Adding a squeeze of fresh lime and a dash of salt to a lager or pilsner has long been Mexican tradition, and in the 1980s, this practice evolved into the refreshing beer cocktail known as michelada.
The popularity of the drink grew across Mexico and, thanks to the influx of immigrants, it translated well to restaurants and bars across the U.S. Today, even beer giant Anheuser-Busch sells a pre-made version and Mexican brands Modelo and Victoria are importing theirs. However, there is widespread confusion as to what exactly makes a genuine michelada.
There are a few theories behind the origin of the cocktail. Some claim it’s a contraction of “mi chela helada,” Spanish slang for my ice-cold beer. A more elaborate yet substantiated account says the cocktail was created at the bar of the Club Deportivo Potosino in San Luis Potosi, where club member Michel Esper would order his beer over ice and spiked with lime juice and salt. Eventually, other club members started asking for “la limonada de Michel,” until it finally came to be known as michelada.

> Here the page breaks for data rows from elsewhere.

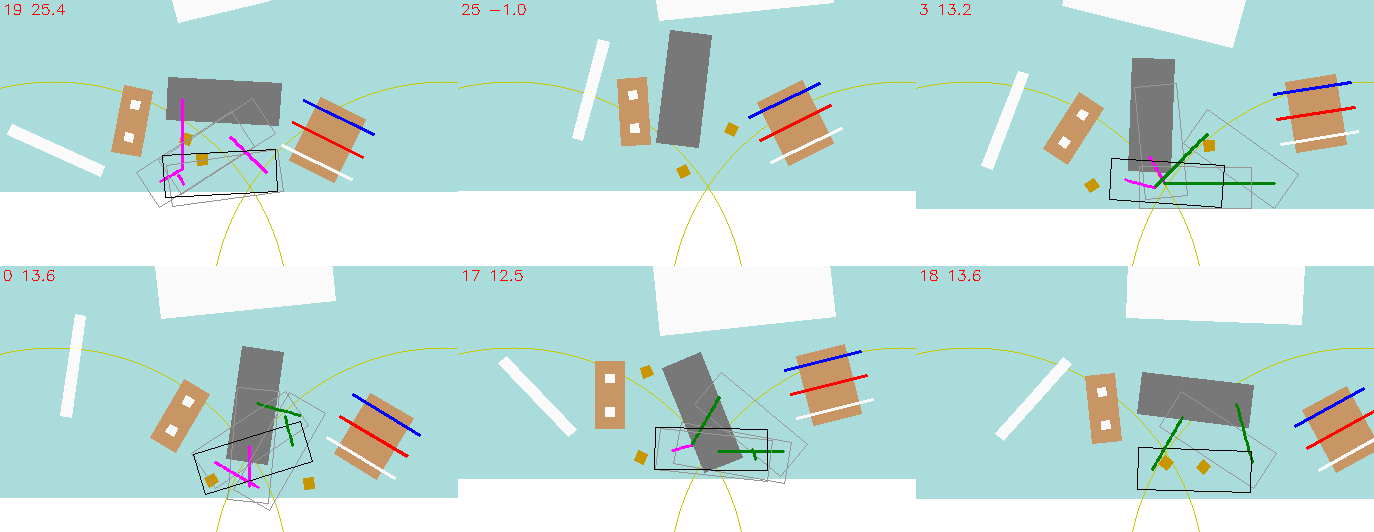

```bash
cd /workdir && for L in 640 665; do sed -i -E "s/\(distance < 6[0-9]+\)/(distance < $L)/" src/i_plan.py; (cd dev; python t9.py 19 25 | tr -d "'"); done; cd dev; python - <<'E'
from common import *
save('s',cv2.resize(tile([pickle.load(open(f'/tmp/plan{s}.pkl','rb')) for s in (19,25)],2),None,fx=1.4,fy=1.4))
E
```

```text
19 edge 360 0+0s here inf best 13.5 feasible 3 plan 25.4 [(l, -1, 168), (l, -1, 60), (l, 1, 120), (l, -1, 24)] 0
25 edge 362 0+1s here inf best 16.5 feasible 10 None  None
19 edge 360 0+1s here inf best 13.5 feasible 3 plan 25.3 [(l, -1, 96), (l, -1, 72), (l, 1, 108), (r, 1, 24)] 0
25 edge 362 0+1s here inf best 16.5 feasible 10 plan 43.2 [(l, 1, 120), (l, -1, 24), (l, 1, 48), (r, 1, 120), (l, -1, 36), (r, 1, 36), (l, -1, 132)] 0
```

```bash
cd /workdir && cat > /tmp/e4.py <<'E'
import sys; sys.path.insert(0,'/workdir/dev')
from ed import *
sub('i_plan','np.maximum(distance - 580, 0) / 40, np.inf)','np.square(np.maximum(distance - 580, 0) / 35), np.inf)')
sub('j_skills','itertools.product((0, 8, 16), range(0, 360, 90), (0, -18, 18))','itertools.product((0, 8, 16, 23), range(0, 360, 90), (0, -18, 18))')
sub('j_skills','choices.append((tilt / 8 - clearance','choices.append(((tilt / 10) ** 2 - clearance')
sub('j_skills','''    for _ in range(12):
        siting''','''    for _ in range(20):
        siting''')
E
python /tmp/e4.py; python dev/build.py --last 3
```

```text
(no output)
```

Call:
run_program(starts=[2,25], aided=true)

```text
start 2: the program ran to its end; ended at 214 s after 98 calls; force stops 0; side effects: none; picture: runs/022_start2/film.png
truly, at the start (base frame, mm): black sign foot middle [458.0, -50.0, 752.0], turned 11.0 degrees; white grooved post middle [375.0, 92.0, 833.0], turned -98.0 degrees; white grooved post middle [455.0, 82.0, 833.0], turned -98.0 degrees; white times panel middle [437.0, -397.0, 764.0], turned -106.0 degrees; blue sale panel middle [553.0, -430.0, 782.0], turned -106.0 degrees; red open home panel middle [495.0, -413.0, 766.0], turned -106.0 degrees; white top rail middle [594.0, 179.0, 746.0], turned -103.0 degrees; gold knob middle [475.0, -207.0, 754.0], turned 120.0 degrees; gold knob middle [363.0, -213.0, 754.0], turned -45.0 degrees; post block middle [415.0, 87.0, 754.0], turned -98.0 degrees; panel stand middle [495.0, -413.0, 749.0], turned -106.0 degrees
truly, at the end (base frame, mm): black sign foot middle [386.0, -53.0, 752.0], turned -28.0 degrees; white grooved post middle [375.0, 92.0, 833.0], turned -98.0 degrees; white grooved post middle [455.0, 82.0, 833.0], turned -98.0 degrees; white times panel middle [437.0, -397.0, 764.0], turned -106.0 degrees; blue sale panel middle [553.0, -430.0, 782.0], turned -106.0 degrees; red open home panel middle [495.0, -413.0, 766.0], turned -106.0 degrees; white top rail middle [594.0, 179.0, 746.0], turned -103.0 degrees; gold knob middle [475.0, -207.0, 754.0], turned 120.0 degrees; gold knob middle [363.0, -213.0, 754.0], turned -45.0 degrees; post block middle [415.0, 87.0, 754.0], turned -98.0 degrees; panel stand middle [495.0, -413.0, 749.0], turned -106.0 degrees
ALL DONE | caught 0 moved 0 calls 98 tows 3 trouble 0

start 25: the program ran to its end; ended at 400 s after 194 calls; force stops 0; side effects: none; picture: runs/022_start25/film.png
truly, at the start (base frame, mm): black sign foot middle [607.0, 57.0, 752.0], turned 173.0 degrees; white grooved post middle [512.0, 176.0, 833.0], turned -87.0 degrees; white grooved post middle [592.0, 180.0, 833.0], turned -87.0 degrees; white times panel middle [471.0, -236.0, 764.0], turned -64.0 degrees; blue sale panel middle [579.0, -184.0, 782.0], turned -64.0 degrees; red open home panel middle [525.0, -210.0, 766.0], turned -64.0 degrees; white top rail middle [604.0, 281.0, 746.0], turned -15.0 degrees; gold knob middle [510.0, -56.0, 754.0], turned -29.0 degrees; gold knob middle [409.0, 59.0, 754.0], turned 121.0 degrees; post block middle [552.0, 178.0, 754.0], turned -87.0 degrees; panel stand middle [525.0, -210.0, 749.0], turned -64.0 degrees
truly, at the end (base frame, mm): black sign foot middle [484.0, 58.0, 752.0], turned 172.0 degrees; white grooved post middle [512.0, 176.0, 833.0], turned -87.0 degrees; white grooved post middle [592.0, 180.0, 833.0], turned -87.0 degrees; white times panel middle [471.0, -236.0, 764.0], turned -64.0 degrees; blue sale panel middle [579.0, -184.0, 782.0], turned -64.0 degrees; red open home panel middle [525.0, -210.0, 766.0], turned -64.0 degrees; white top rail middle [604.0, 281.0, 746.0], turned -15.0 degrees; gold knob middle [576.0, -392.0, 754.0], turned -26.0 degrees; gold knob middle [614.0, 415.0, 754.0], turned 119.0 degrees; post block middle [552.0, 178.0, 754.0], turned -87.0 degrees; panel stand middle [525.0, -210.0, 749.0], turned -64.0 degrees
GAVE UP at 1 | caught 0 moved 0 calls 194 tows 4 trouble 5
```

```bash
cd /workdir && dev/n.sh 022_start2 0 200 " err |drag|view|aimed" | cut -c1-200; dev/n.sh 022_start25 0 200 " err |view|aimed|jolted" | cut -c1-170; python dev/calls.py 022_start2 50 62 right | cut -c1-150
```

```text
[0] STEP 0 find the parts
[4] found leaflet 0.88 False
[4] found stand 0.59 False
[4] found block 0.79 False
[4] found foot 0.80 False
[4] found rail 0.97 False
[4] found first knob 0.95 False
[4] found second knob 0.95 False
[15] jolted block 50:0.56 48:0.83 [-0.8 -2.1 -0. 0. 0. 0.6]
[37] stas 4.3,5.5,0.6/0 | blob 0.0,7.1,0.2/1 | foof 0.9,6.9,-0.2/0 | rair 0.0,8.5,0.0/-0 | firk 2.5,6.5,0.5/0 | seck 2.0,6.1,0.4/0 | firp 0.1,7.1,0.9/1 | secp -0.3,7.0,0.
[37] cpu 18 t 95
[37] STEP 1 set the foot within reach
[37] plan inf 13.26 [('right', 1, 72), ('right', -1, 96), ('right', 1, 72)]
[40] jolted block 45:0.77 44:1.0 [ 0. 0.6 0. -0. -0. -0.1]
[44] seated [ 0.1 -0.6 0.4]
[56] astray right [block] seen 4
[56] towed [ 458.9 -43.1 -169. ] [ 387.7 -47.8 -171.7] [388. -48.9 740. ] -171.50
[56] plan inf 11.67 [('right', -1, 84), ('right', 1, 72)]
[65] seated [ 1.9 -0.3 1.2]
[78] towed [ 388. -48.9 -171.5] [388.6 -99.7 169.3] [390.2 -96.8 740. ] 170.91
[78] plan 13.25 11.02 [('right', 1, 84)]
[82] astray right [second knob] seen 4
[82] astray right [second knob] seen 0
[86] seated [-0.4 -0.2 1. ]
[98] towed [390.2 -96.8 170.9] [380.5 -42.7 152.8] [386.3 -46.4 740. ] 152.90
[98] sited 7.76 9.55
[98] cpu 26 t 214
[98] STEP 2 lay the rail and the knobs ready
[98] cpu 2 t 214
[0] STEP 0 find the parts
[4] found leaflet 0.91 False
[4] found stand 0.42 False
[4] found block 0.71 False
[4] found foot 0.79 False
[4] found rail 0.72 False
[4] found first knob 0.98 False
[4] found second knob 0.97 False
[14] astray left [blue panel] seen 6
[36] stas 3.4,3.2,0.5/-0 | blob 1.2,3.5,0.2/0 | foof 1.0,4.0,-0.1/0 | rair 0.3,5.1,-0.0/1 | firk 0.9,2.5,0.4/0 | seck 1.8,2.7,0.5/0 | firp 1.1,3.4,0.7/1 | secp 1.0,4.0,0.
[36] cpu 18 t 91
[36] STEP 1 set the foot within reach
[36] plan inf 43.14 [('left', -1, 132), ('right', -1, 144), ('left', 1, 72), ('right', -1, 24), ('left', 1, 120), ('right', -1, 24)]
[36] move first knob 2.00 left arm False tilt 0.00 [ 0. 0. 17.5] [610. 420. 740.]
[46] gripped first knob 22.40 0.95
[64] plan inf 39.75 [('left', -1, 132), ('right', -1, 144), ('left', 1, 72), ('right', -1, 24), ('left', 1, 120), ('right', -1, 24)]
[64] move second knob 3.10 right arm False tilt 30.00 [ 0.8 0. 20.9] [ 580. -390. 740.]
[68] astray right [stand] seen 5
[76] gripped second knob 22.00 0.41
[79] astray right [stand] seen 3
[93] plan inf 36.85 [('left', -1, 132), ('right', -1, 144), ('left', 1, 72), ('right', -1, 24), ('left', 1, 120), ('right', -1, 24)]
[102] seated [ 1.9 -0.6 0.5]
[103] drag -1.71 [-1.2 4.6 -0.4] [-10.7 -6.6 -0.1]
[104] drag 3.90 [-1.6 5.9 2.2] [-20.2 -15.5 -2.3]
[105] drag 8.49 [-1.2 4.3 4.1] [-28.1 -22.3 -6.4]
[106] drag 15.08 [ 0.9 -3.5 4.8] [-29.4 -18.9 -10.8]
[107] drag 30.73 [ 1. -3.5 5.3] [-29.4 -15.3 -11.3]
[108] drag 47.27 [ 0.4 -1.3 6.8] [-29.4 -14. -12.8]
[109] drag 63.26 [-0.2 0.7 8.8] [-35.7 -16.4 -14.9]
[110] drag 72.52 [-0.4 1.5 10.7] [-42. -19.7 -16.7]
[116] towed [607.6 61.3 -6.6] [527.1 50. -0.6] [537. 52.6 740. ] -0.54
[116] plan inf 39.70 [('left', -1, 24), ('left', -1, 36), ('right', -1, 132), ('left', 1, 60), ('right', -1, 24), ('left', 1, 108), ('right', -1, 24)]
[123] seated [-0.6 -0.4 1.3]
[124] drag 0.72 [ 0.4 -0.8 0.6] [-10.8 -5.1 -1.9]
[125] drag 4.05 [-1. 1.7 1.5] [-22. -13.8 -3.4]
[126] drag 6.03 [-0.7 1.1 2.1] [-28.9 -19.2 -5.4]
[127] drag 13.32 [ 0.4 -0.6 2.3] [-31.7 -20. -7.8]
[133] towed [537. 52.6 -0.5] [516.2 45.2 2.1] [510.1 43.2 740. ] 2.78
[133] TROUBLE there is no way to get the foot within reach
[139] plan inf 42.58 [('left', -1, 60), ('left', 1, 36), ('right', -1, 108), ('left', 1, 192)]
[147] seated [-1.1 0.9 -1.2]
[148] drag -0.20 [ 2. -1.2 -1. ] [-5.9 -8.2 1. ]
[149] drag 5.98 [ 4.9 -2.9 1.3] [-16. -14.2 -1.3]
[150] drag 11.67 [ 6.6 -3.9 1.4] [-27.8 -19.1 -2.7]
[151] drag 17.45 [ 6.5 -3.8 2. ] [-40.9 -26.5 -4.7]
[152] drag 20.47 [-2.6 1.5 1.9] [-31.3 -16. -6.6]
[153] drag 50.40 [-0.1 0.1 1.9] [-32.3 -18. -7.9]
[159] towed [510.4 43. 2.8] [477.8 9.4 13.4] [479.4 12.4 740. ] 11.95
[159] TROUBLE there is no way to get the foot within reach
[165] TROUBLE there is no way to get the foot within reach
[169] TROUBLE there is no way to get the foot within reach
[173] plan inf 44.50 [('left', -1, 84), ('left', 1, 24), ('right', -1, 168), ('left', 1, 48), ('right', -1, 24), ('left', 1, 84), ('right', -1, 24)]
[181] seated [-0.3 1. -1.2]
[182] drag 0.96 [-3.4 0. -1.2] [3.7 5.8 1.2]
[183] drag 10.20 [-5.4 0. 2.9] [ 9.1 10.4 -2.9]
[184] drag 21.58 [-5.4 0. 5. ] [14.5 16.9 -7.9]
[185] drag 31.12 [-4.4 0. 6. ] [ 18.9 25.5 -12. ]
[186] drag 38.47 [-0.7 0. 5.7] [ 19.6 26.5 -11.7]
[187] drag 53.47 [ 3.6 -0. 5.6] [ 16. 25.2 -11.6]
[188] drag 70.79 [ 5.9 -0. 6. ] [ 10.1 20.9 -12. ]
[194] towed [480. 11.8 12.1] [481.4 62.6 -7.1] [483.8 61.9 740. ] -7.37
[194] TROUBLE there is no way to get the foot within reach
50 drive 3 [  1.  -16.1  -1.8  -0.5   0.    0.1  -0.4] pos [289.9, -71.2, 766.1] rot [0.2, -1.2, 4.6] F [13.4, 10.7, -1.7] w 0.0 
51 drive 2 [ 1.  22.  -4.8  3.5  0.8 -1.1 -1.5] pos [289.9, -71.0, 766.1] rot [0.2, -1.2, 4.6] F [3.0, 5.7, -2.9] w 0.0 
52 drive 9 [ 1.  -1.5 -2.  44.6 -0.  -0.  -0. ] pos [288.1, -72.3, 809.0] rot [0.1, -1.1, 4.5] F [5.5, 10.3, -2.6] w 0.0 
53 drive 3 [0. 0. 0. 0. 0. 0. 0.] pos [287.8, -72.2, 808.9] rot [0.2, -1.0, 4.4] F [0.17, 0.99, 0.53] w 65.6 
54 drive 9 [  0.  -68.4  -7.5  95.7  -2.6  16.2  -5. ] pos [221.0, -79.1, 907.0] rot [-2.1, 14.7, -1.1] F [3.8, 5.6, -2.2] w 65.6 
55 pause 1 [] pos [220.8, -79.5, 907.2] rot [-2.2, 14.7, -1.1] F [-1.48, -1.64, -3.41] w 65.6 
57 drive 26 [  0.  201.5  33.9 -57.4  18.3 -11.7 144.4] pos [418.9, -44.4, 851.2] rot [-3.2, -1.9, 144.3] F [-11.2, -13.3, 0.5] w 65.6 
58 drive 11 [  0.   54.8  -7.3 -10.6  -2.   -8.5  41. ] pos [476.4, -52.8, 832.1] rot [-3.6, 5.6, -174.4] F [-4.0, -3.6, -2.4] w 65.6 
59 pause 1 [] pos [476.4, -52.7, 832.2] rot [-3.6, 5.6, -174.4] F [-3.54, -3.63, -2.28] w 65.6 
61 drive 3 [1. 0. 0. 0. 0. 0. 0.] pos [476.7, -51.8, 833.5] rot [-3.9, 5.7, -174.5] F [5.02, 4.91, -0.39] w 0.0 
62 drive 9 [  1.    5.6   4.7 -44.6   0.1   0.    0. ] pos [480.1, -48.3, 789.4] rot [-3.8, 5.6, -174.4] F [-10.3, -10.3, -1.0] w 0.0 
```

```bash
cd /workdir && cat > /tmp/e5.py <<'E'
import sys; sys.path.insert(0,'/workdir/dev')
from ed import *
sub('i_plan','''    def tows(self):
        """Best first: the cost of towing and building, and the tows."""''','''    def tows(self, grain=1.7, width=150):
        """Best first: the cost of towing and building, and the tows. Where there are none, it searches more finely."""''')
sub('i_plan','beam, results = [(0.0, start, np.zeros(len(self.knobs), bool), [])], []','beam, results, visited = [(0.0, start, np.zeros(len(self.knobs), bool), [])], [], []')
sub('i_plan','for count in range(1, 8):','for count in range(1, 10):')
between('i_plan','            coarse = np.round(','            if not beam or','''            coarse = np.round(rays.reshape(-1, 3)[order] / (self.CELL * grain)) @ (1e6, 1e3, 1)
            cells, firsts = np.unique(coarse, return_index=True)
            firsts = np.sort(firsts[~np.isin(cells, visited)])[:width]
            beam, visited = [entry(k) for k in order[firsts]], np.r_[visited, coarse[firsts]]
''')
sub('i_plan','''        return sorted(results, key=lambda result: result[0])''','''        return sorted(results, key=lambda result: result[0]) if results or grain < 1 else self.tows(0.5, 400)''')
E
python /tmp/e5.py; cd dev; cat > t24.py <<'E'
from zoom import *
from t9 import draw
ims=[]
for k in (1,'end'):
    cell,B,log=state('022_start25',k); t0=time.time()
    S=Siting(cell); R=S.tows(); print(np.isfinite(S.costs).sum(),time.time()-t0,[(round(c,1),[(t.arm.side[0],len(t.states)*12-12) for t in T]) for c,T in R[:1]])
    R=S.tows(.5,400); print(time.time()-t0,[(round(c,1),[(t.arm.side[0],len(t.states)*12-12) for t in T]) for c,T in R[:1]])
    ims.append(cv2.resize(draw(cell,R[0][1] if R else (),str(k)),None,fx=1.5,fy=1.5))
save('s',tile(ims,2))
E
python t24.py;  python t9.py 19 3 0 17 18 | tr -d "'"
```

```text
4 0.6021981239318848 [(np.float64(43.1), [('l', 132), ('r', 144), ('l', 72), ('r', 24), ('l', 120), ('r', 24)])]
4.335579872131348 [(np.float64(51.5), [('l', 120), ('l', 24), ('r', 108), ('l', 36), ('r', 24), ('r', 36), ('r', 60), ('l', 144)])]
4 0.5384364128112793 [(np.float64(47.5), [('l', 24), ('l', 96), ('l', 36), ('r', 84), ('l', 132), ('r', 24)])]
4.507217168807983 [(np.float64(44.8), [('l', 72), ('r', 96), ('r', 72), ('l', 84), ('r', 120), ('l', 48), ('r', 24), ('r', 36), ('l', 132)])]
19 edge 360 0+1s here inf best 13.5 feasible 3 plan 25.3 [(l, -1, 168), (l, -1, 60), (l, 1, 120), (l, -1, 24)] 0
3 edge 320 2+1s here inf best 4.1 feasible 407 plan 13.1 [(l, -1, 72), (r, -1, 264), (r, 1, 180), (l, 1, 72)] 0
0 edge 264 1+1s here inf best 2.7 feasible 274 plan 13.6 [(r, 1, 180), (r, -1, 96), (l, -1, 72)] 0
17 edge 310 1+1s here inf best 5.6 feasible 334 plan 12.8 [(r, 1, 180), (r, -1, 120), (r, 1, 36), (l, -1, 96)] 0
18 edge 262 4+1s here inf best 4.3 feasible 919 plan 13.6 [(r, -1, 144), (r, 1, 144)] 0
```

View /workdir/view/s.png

In Mexico, the traditional michelada, also known as chelada, consists of a light-bodied beer seasoned with fresh lime juice, served over ice in a salt-rimmed glass. This is the most refreshing version, which goes down super easy on a hot summer day. But many variations exist, and there are as many recipes as there are bartenders and drinkers. For instance, a michelada cubana includes additional ingredients like Maggi seasoning sauce, Worcestershire sauce, soy sauce, bottled hot sauce, cayenne pepper, powdered chile piquin, or commercially available salt and chile blends. Some like to use liquid chamoy, a Mexican seasoning made from pickled plums, to make the salty rim stick to the glass.

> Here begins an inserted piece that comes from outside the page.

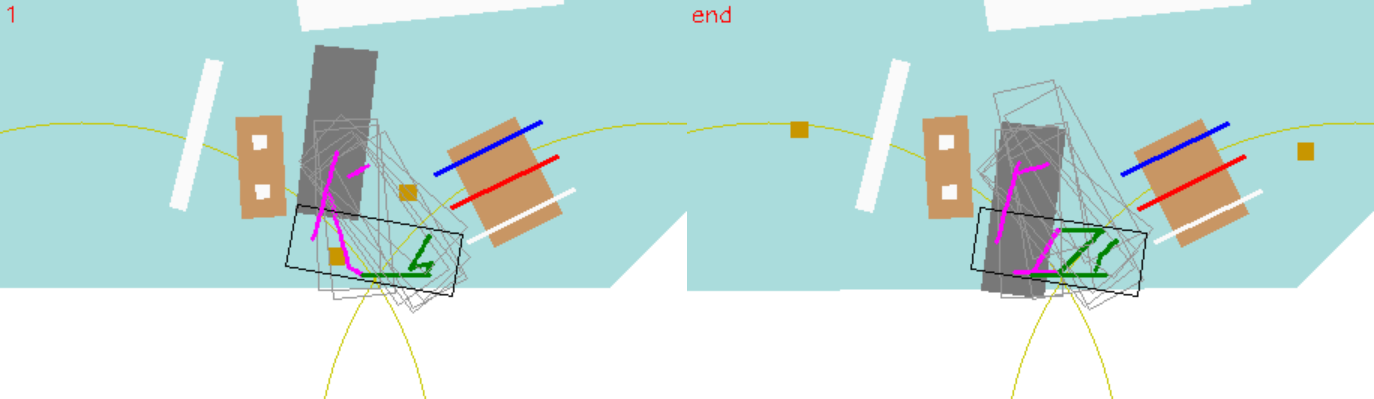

Contrary to popular belief, tomato juice, Bloody Mary mix and Clamato are not traditional michelada ingredients. In Mexico, a beer with Clamato and spices is known as Clamato con cerveza, a popular cantina offering that’s perfect on a hot afternoon or as a tried and true remedy for the morning after. In my family we know this simply as un Clamatito. Adding Bloody Mary mix, whether store-bought or house-made, is a north-of-the-border invention, and it seems to have taken root as the most widely accepted recipe in the U.S.